Substance: A Boutique with a Conscience
comments (5) May 17th, 2010 in sewing"All clothing should be sustainable and organic, " says desiger Hassan Pierre, quoted in the current issue of VOGUE Magazine. Christian Getachew’s boutique Substance - which share's Pierre's philosophy - is located in Columbus, Ohio, and my friend Betsy Stevenson in the designer of some of the garments that are sold there.
Betsy and I met up recently in Seattle (Betsy was making herself a couture dress for an upcoming opening at the boutique), and we had a chance to discuss the whole idea of repurposed fashion. I thought I’d let her share what she does. I think you’ll find it as interesting as I did.
"First, a bit about the Design Lab: Each season, we design and make a collection in our Columbus, Ohio boutique. We use mostly repurposed materials, whether they are overstock clothing from our private label, styles that didn't sell, or damaged items; pretty much anything that needs a bit of restyling to save it from the landfill.
One day last year a neighbor who lives in the building across the street gave us an entire bolt of gorgeous amber-colored dobby cloth. The first thing you notice is the vivid color that is modern in a pop-vintage sort of way. It has the natural mineral-like quality of an amber gemstone, and when you touch it you are surprised by the softness. You then become intrigued by the texture of the weave. Squares within squares so small, that from a few feet away give a luster from the light on cloth.
The Amber Dobby Revival collection was made from the following:
-2 recycled sari dresses that were torn; they were first made into tunics with half-sleeves and hand stitched hems. The remaining silk was used for the tiered skirt and for the apple logo appliques.
-A few white tee shirts that were stained; we tea-dyed them, hid any remaining blemishes with hand stitching, and decorated them with our apple logo on the front, and "Give Back" patch on the back.
-1 damaged printed cotton dress; this became the bodice for the Amber Dobby Dress I, as well as a layer of the tiered skirt.
-1 bolt of vintage amber-colored wool, graciously donated to us by a neighbor. -several yards of tea-dyed muslin
The collection pieces:
Amber Dobby Dress I: Hmm, inspiration. This one happened upon itself, really. I knew I wanted a strapless dress with the bodice made from a repurposed printed cotton dress.
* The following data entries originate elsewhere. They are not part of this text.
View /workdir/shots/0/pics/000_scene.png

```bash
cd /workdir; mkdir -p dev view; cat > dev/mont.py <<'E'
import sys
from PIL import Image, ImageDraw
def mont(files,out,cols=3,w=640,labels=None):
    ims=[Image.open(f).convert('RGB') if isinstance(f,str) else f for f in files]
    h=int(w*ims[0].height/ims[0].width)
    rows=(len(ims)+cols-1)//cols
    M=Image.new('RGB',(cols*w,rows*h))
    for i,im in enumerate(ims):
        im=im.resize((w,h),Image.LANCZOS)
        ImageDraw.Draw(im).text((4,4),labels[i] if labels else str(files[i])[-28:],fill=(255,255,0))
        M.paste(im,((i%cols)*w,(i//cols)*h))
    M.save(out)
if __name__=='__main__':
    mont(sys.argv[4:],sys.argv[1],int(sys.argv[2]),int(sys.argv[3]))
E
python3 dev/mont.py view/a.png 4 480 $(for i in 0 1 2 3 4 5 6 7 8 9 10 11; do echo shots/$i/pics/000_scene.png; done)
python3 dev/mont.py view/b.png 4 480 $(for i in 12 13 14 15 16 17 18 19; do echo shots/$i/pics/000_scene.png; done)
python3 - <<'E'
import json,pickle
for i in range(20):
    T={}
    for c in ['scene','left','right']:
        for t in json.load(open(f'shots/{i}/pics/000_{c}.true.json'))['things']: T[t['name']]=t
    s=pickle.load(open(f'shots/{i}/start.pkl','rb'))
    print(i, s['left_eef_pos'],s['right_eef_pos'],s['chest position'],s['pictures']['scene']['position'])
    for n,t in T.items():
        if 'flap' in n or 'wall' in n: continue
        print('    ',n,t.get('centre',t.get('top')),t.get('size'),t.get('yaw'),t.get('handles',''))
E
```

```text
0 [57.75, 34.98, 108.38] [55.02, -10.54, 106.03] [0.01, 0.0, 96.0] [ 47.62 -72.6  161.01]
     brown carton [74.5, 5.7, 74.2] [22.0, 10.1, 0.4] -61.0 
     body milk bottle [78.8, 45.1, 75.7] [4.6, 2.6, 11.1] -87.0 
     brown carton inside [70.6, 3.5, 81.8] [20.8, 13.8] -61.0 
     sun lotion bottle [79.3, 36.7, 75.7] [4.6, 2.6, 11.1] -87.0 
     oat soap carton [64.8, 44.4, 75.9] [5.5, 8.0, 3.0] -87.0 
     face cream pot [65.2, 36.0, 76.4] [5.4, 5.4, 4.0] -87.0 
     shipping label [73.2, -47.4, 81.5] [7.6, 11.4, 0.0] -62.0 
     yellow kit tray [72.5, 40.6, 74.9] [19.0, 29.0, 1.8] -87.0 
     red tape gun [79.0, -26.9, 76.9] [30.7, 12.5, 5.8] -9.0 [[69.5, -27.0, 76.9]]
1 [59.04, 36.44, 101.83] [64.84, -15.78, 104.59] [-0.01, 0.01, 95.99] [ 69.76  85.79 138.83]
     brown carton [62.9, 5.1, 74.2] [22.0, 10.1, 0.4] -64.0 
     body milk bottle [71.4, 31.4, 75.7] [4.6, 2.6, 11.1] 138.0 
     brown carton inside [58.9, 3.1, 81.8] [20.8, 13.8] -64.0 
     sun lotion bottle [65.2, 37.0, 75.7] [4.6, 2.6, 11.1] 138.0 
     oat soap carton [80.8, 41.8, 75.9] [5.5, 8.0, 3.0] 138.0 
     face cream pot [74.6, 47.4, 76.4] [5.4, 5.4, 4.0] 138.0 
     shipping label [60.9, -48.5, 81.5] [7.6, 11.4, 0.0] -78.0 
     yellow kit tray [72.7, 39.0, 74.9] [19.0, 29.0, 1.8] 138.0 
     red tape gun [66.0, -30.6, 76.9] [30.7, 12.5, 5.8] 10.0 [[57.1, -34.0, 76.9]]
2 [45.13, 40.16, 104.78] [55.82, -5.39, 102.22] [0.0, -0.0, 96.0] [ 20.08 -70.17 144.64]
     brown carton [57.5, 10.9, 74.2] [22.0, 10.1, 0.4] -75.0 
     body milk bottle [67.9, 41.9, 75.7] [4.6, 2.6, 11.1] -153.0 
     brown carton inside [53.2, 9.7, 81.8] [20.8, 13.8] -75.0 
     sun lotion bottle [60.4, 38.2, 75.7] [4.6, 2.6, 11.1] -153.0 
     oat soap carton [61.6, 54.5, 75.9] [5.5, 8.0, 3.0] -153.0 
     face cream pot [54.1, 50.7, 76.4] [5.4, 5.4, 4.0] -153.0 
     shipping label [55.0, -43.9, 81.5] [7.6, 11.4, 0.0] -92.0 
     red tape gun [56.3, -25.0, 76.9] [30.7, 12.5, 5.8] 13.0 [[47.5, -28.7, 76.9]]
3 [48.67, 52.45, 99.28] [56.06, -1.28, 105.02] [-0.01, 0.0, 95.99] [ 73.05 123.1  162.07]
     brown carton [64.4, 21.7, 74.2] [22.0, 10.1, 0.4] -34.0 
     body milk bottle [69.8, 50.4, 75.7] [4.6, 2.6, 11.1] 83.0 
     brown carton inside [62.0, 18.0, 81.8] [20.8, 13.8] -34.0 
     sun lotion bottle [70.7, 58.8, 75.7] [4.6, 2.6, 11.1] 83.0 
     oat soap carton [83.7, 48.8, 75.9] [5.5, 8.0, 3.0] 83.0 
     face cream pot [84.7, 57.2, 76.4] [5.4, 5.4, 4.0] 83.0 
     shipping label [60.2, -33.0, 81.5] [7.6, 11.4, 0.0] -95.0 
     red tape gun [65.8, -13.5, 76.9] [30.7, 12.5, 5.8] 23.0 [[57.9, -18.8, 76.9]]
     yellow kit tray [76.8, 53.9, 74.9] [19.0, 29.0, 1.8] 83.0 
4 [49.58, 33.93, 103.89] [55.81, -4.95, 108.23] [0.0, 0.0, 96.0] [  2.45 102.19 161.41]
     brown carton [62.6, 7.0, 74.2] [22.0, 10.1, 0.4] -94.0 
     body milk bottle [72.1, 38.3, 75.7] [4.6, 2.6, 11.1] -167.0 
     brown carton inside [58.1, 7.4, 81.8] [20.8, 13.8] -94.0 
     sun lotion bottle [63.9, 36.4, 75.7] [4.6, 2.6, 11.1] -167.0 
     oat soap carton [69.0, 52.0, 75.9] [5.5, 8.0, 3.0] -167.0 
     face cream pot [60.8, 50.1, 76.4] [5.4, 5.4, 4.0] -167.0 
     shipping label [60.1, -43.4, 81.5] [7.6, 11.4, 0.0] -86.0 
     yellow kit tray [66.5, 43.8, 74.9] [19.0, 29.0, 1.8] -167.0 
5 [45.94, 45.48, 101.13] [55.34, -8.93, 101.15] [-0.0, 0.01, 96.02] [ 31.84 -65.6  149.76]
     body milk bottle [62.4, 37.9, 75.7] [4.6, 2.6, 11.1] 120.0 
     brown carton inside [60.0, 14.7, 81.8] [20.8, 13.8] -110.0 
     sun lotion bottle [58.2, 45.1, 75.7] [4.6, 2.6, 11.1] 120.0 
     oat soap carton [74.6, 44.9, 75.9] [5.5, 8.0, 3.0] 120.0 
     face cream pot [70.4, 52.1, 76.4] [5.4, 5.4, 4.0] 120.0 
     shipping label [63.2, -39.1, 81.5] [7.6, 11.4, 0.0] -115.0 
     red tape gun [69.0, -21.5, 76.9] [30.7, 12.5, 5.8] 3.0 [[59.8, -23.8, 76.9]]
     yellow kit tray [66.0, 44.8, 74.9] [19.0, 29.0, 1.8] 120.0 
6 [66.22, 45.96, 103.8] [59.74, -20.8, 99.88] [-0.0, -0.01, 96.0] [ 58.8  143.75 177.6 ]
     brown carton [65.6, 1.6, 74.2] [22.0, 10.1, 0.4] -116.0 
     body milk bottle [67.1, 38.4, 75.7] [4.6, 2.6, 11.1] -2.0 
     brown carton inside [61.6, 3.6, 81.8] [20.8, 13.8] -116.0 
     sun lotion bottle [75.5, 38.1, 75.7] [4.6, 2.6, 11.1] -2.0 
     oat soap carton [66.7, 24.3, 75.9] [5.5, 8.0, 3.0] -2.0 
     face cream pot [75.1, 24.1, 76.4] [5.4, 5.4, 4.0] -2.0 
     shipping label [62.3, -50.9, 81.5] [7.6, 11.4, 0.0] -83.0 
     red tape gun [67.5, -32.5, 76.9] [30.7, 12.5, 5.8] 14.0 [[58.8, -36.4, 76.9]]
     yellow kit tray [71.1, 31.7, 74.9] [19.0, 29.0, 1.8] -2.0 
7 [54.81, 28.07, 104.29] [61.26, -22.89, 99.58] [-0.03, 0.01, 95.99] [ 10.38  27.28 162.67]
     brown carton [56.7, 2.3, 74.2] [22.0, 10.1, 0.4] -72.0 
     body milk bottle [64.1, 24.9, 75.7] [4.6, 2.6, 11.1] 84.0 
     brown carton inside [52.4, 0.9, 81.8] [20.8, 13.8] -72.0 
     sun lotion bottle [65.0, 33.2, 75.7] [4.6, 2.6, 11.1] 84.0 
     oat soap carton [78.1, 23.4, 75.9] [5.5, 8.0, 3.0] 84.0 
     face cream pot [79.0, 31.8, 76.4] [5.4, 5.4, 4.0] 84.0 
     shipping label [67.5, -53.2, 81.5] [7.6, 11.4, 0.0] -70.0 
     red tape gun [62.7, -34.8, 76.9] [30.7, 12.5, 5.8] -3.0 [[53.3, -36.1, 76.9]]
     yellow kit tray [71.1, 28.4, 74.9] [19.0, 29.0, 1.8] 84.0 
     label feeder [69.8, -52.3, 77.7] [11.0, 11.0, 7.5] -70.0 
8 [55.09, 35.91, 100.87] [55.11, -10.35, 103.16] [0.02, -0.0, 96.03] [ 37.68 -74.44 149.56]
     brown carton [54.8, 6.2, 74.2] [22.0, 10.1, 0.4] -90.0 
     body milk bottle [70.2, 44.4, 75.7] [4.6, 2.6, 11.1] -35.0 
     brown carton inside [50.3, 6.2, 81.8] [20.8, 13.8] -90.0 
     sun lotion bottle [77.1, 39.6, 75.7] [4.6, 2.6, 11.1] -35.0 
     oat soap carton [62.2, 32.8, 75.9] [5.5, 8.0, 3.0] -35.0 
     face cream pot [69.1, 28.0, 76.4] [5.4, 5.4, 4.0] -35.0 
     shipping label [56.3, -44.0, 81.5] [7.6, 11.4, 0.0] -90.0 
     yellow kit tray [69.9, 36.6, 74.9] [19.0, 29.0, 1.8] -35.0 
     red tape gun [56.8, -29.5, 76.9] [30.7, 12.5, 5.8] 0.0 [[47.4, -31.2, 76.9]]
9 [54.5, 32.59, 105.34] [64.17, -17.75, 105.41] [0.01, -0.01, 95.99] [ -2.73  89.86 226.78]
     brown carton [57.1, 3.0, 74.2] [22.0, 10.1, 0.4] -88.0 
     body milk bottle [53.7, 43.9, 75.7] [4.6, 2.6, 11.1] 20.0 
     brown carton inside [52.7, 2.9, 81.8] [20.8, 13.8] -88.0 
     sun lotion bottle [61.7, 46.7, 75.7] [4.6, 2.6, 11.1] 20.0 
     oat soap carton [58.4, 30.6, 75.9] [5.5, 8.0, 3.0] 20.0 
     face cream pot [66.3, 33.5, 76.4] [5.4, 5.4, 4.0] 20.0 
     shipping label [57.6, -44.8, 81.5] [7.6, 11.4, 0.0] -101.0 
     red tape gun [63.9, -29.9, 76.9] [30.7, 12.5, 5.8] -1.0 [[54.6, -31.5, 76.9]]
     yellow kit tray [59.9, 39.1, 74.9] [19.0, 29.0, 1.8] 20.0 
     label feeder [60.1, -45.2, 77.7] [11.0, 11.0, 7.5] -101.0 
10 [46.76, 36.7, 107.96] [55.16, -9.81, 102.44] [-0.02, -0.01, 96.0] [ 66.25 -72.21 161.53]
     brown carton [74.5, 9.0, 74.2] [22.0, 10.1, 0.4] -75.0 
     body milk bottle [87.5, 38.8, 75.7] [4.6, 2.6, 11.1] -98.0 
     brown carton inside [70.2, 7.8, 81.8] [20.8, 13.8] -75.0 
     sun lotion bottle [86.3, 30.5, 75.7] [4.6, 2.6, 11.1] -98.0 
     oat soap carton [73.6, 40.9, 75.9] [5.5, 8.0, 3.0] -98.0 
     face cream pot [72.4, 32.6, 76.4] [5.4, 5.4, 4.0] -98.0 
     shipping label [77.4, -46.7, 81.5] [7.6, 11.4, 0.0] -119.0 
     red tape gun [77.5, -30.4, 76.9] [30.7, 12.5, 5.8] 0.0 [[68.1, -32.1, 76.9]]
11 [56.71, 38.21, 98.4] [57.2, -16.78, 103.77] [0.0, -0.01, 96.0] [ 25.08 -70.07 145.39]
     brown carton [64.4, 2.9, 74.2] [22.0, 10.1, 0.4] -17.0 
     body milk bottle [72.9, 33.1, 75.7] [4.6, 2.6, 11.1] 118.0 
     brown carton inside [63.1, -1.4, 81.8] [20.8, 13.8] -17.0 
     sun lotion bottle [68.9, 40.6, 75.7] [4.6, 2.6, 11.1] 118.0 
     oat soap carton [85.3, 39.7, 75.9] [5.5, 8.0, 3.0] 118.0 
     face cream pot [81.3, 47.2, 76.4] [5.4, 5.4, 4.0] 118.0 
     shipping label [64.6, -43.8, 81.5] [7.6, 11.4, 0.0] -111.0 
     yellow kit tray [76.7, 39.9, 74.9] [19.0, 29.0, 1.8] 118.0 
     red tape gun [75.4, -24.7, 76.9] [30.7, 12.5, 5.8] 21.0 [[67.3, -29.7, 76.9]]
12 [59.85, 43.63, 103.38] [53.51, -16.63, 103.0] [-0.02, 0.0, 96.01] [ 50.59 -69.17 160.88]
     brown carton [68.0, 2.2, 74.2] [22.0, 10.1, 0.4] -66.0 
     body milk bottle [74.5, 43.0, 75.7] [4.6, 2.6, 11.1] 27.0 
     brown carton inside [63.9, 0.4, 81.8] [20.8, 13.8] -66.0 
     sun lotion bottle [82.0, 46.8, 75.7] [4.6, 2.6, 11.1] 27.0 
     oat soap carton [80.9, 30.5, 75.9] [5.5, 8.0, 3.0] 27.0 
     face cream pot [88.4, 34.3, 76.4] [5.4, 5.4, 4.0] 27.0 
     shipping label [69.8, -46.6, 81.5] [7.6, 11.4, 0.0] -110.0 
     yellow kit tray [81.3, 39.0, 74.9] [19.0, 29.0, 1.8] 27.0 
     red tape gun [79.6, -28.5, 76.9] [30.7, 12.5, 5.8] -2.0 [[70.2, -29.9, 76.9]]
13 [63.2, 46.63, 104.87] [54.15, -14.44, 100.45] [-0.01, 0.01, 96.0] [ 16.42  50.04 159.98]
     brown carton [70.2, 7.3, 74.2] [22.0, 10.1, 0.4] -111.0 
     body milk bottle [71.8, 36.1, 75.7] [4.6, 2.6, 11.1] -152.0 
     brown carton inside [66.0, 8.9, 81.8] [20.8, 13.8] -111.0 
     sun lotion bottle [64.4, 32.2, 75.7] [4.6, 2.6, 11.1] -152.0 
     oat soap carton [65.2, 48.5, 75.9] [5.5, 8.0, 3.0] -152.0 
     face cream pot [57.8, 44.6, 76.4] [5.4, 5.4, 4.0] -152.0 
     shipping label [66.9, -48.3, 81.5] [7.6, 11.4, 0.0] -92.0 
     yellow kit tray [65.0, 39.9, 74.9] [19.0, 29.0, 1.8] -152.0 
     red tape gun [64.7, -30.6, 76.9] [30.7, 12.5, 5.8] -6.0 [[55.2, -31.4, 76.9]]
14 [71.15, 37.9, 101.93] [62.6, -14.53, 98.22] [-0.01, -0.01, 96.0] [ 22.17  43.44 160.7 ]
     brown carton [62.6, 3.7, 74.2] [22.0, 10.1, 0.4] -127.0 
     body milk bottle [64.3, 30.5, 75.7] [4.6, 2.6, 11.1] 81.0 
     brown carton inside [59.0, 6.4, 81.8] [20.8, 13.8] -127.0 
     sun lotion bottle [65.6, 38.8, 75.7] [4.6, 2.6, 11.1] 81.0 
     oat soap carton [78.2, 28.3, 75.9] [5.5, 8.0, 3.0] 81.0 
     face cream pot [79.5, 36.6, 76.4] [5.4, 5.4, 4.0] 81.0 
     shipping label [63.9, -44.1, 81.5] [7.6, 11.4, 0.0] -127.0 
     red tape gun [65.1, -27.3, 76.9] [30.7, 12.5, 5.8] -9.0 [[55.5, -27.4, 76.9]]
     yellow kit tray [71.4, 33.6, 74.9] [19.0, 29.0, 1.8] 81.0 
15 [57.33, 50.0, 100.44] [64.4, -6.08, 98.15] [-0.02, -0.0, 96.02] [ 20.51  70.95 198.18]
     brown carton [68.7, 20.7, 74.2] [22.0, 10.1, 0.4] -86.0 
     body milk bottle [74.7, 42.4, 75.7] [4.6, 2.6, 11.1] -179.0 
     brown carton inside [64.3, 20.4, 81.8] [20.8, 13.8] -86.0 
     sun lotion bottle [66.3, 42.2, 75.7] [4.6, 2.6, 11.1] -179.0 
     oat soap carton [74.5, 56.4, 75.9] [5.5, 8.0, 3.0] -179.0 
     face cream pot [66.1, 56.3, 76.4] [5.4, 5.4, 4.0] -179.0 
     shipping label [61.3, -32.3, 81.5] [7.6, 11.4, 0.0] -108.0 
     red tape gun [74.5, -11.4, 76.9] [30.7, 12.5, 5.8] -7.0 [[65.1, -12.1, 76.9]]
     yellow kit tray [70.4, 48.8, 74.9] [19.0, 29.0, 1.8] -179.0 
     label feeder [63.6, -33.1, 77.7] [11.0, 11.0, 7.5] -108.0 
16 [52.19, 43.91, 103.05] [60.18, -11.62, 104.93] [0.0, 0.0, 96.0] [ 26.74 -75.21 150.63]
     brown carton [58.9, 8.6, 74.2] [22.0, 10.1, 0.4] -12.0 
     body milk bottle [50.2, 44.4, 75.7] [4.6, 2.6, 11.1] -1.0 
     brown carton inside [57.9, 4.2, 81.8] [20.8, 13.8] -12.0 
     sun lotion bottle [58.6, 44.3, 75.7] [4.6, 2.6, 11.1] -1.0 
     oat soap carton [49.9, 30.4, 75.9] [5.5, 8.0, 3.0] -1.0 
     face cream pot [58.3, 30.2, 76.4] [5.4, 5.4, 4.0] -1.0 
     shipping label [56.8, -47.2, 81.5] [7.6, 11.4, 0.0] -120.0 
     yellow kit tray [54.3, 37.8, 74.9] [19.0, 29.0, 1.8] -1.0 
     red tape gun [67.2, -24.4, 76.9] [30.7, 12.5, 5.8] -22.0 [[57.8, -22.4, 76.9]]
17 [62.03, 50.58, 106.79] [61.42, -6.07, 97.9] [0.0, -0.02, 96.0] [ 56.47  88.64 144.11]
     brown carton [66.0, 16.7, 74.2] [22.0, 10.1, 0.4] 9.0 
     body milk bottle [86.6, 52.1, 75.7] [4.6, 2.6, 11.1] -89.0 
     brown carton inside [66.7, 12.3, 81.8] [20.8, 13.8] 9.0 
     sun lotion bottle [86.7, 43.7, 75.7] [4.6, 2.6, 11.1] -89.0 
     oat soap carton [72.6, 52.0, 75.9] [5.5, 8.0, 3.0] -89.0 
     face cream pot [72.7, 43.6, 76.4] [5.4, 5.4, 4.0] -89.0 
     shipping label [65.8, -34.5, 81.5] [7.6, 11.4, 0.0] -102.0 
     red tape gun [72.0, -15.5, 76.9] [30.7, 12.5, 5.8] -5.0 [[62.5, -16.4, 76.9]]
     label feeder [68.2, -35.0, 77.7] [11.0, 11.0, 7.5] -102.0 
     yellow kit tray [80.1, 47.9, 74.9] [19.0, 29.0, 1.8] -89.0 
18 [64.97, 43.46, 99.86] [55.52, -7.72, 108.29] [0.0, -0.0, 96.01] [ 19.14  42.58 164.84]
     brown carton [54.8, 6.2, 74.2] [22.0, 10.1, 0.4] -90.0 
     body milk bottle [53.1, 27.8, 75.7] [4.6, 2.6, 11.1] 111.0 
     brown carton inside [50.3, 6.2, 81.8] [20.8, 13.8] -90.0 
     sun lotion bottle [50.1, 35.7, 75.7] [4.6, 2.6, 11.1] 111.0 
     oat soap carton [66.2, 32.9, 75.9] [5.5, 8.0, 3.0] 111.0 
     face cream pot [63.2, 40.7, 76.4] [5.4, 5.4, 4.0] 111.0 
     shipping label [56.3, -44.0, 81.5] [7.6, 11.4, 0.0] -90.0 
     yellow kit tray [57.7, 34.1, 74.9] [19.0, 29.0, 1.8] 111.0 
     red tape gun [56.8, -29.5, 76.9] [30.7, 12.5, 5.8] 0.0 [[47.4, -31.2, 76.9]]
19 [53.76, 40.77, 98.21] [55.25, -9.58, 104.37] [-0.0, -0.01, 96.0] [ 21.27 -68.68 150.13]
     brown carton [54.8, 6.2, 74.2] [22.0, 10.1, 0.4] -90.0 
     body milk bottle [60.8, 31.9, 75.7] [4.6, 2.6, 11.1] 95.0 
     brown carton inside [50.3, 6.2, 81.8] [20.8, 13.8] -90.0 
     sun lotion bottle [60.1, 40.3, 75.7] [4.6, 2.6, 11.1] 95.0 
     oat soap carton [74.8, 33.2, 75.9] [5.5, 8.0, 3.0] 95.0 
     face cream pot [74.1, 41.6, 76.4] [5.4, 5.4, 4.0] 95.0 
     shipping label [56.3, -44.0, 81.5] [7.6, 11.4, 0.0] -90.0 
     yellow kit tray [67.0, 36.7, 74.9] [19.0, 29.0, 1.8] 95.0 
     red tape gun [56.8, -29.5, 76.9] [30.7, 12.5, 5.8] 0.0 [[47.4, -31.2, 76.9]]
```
I sat in front of the dress form one day and this is what happened. The skirt was later embroidered and the lining trimmed in lace by our store manager, Ayisha.



















Comments (5)
always the most comfortable.
Before throwing out a used garment, I check for reusable buttons, and elastic
waistbands, embellishments, etc.
Some garments can be cut up and used for childrens craft projects.
Old wool scarves,vests, or capes can be cut into gloves and mittens.
Posted: 10:16 pm on May 26th
My issue has always been pricing. How does one price something that essentially carries the history of being "used"? While this doesn't bother me in the slightest, a lot of folks have an aversion to this idea, or at least feel that it also carries an accompanying low cost, despite the time and skill that may have gone into modifying it.
If anyone has any advise or suggested reading about this topic please let me know. I have struggled with the price issue for a long time, as I think the process of couture clothing has quite a battle to fight against mass produced, ridiculously cheap clothing that is marketed with the intention of buying as much as one wants with not a thought to its afterlife.
It is inspiring to see an article like this featured. Keep it up!!
Posted: 9:30 am on May 19th
However, I think there should be explanations as to how the consumer is to take care of the newly made garment - how to wash it, probably by hand, and perhaps having to redye it as the colour washes out. Care should be taken when making up the garment that all parts of it are compatible with the washing / touch up dying methods. For instance, on the tee that is tea-dyed, it has an applique on both front and back. Would they become muddied in colour and not look as they did at first if you had to touch up the tea dye? Probably not a big deal, but you can see that with other combinations of fabrics, one could run into a bit of trouble.
Or perhaps using something like recycled wool in combination with a washable fabric - the wool would shrink or maybe bleed into the washable part. It is all very well to reuse fabric etc, but one wants to make sure what they make is durable and looks good, holds up well, etc., or the whole recycling effort falls flat when the garment gets shoved to the back of the closet or gotten rid of.
This is not a comment on the above designer's work specifically, just a word of concern to anyone thinking of making garments from recycled parts.
Posted: 2:54 pm on May 18th
At first I thought I'd opened a newsletter from the Ethical Fashion Forum. Great that this topic is being covered.
I am searching for ideas on sustainable interfacing. Any suggestions. I can use organic cotton knit, but would like the benefits of fusible interfacing if I can. Any recommendations?